Sepertinya wanita itu sedikit terkejut mendengar pertanyaan
Jensen, karena ia tidak langsung menjawab pertanyaannya. Barulah sedetik
kemudian ia menjawab, “Kau bisa menghentikannya.”
“Apa…?!”
“Pergilah ke San Cielo. Kalau kau memang berniat untuk
mengakhiri ini untuk selama-lamanya. Tak perlu khawatir, aku akan membantumu.”
Detak jantung Jensen semakin cepat. Dirinya dipenuhi
keraguan. Berulang-ulang terus ia merasa mendengar, apa aku bisa melakukannya?
Apa aku bisa melakukannya?
“…Baiklah kalau begitu. Aku akan pergi ke sana,” Meski suaranya terdengar gemetar,
Jensen sudah menetapkan keputusannya.
“Ahahaha, bagus, bagus.
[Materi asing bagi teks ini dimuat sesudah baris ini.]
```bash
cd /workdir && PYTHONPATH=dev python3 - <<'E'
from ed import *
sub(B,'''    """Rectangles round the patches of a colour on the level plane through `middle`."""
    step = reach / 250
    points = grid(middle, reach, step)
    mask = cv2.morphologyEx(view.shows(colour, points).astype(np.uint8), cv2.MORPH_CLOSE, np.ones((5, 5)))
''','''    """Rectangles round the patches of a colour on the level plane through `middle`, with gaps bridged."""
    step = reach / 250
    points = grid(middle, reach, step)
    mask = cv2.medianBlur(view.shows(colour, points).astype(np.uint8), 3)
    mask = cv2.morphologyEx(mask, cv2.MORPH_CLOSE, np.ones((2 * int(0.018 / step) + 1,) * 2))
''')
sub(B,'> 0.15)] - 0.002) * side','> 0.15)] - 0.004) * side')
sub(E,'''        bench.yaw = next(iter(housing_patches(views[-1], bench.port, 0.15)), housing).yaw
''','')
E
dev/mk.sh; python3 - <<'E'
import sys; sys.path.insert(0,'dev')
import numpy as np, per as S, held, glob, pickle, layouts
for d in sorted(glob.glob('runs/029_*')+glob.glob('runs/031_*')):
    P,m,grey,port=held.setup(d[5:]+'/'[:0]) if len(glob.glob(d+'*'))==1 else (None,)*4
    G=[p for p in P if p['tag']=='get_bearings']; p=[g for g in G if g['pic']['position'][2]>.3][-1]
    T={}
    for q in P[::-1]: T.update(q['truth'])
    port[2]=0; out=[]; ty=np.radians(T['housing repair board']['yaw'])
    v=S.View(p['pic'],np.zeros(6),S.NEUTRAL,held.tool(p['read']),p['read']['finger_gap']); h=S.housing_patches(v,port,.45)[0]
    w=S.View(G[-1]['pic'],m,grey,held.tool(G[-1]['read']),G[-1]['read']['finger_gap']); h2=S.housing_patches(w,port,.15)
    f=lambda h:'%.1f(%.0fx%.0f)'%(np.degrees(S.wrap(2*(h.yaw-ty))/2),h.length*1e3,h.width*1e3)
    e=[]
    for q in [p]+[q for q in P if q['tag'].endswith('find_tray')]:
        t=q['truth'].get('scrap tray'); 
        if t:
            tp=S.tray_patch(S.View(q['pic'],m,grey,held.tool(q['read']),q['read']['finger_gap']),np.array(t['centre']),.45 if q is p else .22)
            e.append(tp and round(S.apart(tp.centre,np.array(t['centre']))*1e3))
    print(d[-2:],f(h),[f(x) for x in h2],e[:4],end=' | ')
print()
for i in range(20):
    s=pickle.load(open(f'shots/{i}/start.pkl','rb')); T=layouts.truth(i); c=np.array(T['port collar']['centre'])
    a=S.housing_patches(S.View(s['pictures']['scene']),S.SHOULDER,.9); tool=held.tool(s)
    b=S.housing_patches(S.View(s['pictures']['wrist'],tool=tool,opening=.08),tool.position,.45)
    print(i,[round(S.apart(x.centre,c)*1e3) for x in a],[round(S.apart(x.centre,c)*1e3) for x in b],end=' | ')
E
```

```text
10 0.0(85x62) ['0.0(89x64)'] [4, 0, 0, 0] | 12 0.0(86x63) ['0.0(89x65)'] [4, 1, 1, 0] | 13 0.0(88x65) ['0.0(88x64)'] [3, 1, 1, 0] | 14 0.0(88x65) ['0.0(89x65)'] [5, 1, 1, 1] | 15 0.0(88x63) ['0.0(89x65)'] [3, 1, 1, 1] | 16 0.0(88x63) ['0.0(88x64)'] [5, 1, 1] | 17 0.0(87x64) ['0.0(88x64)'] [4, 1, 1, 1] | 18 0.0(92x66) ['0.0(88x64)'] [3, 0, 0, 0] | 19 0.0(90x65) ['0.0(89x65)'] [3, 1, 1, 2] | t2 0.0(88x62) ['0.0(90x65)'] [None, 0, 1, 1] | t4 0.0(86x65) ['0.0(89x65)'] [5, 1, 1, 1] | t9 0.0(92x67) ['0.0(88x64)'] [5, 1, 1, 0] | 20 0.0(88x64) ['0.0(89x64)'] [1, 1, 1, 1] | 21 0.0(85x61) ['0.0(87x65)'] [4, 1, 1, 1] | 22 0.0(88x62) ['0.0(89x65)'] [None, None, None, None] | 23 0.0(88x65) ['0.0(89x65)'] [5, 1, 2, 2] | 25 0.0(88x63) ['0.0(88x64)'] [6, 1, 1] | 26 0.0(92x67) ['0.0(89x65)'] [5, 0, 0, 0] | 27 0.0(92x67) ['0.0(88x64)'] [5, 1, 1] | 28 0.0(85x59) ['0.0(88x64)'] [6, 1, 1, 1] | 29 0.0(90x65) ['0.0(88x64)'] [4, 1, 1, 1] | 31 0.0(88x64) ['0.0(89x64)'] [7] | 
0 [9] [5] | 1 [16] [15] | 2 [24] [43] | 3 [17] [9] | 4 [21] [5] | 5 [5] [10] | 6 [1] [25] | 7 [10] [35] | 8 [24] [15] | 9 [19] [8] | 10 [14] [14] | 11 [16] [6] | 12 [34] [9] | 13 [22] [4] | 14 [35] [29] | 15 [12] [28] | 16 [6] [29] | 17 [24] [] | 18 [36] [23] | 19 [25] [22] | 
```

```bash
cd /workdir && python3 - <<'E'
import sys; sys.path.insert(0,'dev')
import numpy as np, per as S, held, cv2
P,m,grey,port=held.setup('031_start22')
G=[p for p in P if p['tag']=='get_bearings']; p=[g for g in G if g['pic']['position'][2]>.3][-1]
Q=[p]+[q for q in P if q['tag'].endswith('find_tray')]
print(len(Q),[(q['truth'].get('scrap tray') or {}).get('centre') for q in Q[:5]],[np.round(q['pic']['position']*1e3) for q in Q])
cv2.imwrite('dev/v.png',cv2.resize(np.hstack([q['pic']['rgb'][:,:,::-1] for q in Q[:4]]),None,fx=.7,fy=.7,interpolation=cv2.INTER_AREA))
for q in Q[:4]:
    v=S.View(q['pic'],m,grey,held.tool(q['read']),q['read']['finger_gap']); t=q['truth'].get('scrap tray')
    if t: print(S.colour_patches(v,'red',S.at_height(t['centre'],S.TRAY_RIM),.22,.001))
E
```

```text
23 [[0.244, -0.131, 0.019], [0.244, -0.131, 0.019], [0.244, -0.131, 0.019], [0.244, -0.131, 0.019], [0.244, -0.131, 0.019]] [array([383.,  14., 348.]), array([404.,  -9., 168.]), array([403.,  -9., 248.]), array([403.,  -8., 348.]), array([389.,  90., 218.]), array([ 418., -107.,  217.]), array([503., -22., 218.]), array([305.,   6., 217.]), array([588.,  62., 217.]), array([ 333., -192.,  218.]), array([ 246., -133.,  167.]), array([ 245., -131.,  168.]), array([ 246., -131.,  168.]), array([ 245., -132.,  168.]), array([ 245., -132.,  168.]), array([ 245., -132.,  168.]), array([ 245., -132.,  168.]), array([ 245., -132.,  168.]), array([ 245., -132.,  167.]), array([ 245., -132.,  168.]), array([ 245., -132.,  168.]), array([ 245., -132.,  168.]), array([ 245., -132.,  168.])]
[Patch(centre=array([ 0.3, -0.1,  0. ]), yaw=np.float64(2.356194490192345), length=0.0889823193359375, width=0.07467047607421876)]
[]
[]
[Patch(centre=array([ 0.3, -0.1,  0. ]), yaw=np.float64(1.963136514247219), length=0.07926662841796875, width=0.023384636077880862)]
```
Dengan ini, semua pemeran telah
berkumpul.”
“Apa maksudmu?”
“Tidak apa-apa, tidak usah kau hiraukan kata-kataku. Yang
penting, professor, kau harus tiba di San Cielo secepatnya, sebelum mereka
menggunakan ‘dia’ lagi untuk menurunkan hujan debu.”
Emosi Jensen mulai meluap lagi, “Aku tahu itu!”
“Ahahaha, bagus kalau begitu. Sampai ketemu di San Cielo,
Professor,” Dengan tawa ceria yang mirip anak kecil, wanita itu mengakhiri
teleponnya.
“Aku akan menghentikannya… Aku harus menghentikannya… Helena…”
Berbicara sendiri, Jensen menetapkan hatinya untuk melakukan
hal yang harus ia akhiri, karena bagaimanapun juga, ialah yang memulai
segalanya.
***
2 Maret, pukul 23.30
Ketika Lyncreya membuka kedua matanya, yang ia lihat adalah
mobil yang terbakar—mobil yang tadinya ia kendarai. Kemudian, ia melihat ke
sekitarnya. Terlihat tubuh rekan-rekannya bergelimpangan, tak bergerak.
“Lyncreya, kau tidak apa-apa?”
Terduduk di depan Lyncreya adalah partner sekaligus
mentornya, Luciano.
“Master! A-aku tidak apa-apa.”
“Untunglah… Uggh!”
Lyncreya terkejut ketika melihat darah bercucuran dari
tangan kiri Luciano, “M-master! Kau sendiri, tanganmu itu…”
Luciano tersenyum kecut, “Hah, cuma patah sedikit, tidak
masalah. Kita lengah… Serangan dadakan tadi benar-benar tidak terduga.”
“T-tapi…”
Sebelum Lyncreya bisa melanjutkan kata-katanya, dari balik
asap muncul seorang lelaki. Postur tubuhnya kelihatan kurus, kedua tangannya
panjang, mengukir kesan yang menakutkan pada orang-orang yang melihatnya. Ia
berjalan mendekati Lyncreya dan Luciano.
“Ooh, masih ada yang hidup ya? Siapa sangka! Baguslah, karena
kita butuh sandera.” Kata lelaki itu dingin, sambil terus mendekat. Meski
samar, Lyncreya bisa merasakan pancaran energi magis yang besar dari lelaki
itu. Ia berasumsi, lelaki itu adalah seorang penyihir kriminal yang berbahaya.
Luciano pun berdiri, meski harus susah payah.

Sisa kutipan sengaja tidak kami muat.